Zajkowska Joanna, Grygorczuk Sambor, Kondrusik Maciej, Pancewicz Sławomir, Hermanowska-Szpakowicz Teresa
Klinika Chorób Zakaźnych i Neuroinfekcji AM w Białymstoku.
Przegl Epidemiol. 2006;60 Suppl 1:167-70.

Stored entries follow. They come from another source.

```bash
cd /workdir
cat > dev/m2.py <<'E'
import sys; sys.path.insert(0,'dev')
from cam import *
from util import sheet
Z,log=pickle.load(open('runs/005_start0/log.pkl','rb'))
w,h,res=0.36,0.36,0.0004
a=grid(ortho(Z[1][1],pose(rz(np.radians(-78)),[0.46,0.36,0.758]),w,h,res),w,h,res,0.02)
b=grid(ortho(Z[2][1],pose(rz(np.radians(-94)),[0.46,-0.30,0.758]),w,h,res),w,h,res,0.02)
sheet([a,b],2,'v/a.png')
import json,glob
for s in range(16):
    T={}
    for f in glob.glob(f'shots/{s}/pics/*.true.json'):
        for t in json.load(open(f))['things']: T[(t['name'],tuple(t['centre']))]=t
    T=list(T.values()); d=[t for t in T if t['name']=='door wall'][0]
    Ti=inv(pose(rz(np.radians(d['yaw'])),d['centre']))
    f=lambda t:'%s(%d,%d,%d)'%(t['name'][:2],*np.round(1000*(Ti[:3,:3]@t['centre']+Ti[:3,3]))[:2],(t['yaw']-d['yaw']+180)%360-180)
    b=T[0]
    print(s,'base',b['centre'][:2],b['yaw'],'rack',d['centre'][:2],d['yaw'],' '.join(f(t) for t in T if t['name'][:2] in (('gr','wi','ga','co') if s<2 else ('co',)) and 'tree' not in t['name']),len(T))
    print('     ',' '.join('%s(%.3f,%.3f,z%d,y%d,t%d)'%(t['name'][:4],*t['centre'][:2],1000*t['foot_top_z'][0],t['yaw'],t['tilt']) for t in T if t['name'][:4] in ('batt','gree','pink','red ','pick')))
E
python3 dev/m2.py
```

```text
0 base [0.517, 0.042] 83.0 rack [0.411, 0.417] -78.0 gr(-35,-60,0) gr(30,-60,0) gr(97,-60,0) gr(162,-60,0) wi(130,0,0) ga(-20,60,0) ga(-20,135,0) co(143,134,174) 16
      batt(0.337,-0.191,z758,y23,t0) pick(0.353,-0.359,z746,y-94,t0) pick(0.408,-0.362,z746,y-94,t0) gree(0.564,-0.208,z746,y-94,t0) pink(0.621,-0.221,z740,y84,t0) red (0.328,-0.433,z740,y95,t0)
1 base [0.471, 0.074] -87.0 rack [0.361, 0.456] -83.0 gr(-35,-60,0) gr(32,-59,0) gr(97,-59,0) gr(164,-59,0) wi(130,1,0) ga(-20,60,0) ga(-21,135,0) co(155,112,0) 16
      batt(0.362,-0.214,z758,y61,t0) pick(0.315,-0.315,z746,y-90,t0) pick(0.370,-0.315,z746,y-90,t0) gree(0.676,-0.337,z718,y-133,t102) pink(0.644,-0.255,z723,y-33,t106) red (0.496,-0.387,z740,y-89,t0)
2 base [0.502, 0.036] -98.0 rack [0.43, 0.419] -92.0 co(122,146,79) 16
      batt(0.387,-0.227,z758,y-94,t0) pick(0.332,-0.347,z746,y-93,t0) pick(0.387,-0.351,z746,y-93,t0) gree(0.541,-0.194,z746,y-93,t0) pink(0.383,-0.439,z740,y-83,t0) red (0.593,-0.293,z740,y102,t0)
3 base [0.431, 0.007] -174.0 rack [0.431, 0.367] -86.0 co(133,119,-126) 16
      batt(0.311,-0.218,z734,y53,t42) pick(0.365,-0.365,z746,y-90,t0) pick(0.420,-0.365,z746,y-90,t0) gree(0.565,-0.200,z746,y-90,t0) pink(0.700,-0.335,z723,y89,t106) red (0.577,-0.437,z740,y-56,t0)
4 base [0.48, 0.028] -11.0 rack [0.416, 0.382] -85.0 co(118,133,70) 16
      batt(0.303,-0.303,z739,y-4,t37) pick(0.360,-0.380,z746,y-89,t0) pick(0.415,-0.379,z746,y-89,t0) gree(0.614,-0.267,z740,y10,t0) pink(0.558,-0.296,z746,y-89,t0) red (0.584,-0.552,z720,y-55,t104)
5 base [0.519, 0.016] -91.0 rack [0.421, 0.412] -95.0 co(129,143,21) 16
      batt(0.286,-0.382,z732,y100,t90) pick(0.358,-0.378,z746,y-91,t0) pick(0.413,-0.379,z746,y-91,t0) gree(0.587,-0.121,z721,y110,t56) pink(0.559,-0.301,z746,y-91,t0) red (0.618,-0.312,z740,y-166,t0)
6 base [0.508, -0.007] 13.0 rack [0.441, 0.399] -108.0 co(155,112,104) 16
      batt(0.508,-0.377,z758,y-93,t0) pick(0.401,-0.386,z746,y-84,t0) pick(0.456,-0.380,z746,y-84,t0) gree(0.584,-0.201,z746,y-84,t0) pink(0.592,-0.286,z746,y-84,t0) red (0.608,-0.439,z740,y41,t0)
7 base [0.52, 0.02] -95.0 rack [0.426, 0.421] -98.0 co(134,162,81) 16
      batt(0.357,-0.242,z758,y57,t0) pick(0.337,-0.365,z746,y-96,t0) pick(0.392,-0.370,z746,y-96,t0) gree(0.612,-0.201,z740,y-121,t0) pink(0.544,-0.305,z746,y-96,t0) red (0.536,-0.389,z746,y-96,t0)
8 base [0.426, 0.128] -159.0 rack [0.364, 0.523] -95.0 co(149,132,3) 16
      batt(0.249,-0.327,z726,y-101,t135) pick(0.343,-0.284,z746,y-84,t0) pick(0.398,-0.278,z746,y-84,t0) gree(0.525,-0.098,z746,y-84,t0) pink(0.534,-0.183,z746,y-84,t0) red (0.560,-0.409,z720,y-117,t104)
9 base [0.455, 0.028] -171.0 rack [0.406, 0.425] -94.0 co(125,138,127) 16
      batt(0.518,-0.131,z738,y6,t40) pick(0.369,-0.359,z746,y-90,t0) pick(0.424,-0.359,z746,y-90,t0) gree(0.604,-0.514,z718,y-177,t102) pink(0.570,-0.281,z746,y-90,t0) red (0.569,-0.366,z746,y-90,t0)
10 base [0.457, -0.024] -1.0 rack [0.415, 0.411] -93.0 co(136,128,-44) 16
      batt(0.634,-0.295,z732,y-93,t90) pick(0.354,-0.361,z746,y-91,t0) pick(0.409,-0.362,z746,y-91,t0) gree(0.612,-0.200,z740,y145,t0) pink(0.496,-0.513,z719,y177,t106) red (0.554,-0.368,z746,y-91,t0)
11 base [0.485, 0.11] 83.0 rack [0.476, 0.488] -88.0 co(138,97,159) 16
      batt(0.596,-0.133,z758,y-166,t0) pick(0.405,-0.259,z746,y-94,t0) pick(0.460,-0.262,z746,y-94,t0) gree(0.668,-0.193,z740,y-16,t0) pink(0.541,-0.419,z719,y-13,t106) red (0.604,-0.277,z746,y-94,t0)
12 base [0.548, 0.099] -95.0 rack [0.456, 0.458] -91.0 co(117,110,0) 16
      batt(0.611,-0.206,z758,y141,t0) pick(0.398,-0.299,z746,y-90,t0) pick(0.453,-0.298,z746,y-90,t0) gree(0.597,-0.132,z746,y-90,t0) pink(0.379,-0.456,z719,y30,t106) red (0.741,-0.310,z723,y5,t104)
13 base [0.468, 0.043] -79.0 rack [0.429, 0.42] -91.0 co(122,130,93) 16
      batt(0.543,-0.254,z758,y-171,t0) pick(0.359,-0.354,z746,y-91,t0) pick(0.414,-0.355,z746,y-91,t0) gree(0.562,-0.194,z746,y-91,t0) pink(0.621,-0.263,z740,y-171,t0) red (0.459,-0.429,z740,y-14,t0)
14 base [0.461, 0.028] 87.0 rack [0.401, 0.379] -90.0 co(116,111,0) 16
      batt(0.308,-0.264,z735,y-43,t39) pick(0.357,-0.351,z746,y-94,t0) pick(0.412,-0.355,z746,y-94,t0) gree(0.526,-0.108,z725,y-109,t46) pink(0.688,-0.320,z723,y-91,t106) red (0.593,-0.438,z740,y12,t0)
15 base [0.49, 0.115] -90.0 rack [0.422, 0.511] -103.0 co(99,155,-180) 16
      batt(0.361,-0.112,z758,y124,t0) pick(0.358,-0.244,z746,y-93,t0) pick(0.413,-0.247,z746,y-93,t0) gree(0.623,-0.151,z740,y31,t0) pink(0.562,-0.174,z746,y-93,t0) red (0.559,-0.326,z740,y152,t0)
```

B. burgdorferi can evade the destructive effects of the immune system by binding host's complement regulators, which leads to inhibition of the complement activation cascade. Complement activity is blocked by CRASPs--complement regulator acquiring surface proteins. Complement resistance might therefore represent one major pathogenic factor favoring spirochete transmission to the vertebrate host, as well as determine host reservoirs of Borrelia burgdorferi genospecies. The cause of neuro-psychiatric disorders developing in some patients with Lyme borreliosis is still unknown. One of the hypotheses links them to neuro-hormonal disturbances induced by B. burgdorferi infection.
伯氏疏螺旋体可通过结合宿主补体调节因子来逃避免疫系统的破坏作用,这会导致补体激活级联反应受到抑制。补体活性被CRASPs(补体调节因子获取表面蛋白)所阻断。因此,补体抗性可能是有利于螺旋体传播至脊椎动物宿主的一个主要致病因素,同时也决定了伯氏疏螺旋体基因种的宿主储存库。部分莱姆病患者出现神经精神障碍的病因仍不明确。其中一种假说是将它们与伯氏疏螺旋体感染引起的神经激素紊乱联系起来。